Though few were memorable, all but two poets advanced from this lucky seventh prelim to the finals-hackneyed prose and all. (The majority of the other prelims followed the same pattern of advancing amateur poets). With an overflowing pool of poets advancing to the semifinals, the Theater of the Point in the Bronx fumed with Bic ink and nervous souls: many of the poseurs were about to be cut. This was a night of creatively composed violence that followed with lyrical tales of the hood, rape, ex-girlfriends, no-good boyfriends, curses, quicksand, blood, crack pipes, and HIV. One poet spit, “Baptized with blood, I was, ‘cause I’m a child of disease, now a symbol of a teenage love gone wrong.” Another shouted, “Poetry is my bitch.”
Another semifinal night at the Nuyorican Poet’s Café showcased the same tension of the Bronx: one poet illustrated intently a young guy who catches his girlfriend cheating, shoots the other man, beats his girlfriend senseless until her jaw breaks off just before the dying girlfriend picks up his pistol and sends five straight to his chest, then falls dead with the complications of her trauma, all wrapped up in a nice even rhyme emitted from the lips of a stuttering young boy no taller than five feet.
It was another night of creative violence or disturbing truth.
Keep Writing
by Ujijji Davis
It was dark and quiet and the only thing that I could see was a lit stage that became home to teens who filled the room with poetry and energy.

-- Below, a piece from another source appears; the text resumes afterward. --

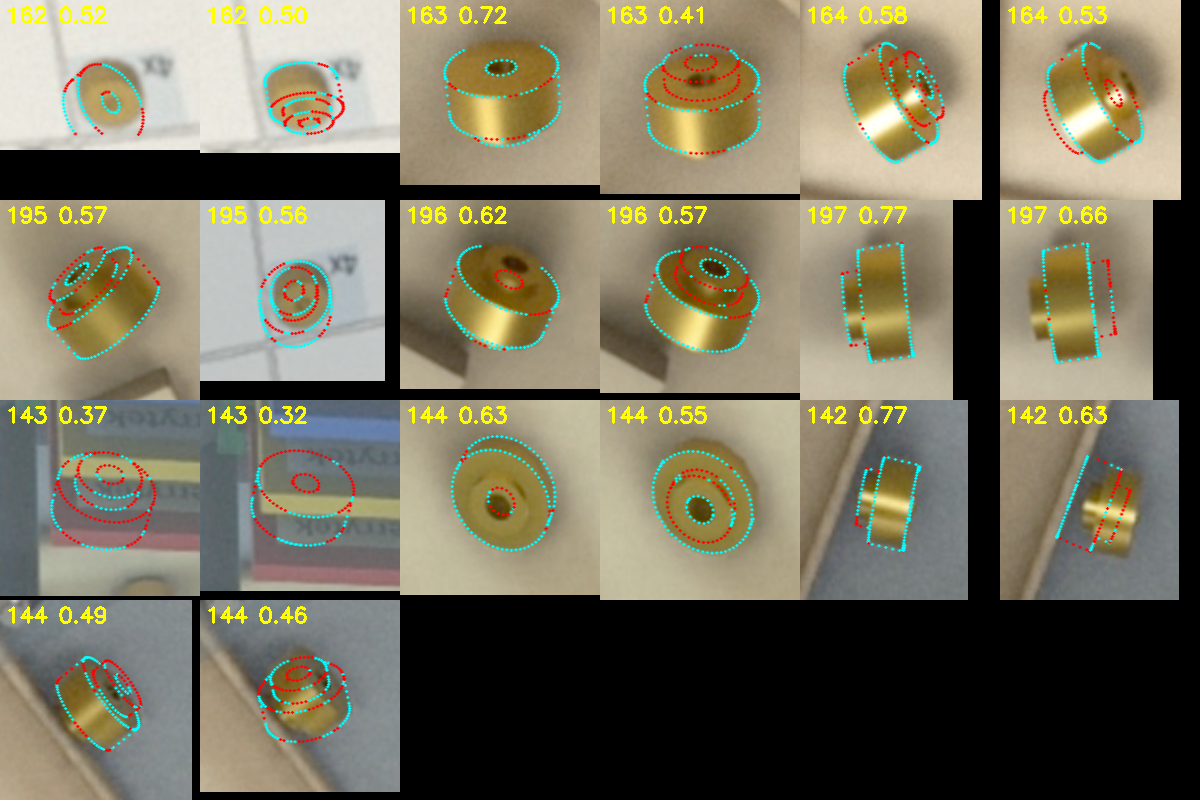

Alongside me sat families and poets waiting for their names to be called, names that would someday be called again for a spot on the New York City team for the National Teen Poetry Slam Championships in San Francisco.
I watched the dream begin as the competition started with roughly 500 poets: teens from all over NYC who shared their stories through their poetry. Some shared thoughts on abstinence, stereotypes, identities, and poetry releases, while others shared stories of people they knew, deceased loved ones, and dark secrets that had poets shedding tears. Like Hannah, a teenager who wrote a poem about her dreadful encounter with an older boy in a janitor closet. I was a part of the teary-eyed crowd when she read it.
The semifinals brought the poetry to a higher level as many strived for a spot in the Grand Slams. There was poetry about HIV, self-esteem and other countries’ distresses. It was amazing to see how aware today’s youth are of the world and their surroundings. The decisions on which poet to keep became harder and harder and when some poets did not make it a few of them cried. Other poets, judges, and people from the audience came to console them and the only thing they could say was, “Keep writing, you hear?”
The Grand Slam was out of this world. Backstage I found poets reciting performance pieces together, receiving positive feedback and helpful suggestions. Obviously it was about the poetry and not the competition. When I asked one poet, Laura, about her feelings at that time, she answered philosophically, “There is no time left for doubt, I just have to believe.”
Soon the poets had to slam, and their confidence filled the room. There were numerous topics and the audience loved it all. When the slams were over and the six poets were chosen, the crowd cracked windows with applause. Brian, Aja Monet, Maya Williams, Kesed Ragin, Erica Buddington and Jaylene Clark were to represent the teen poets of New York at the Brave New Voices national championships in San Francisco.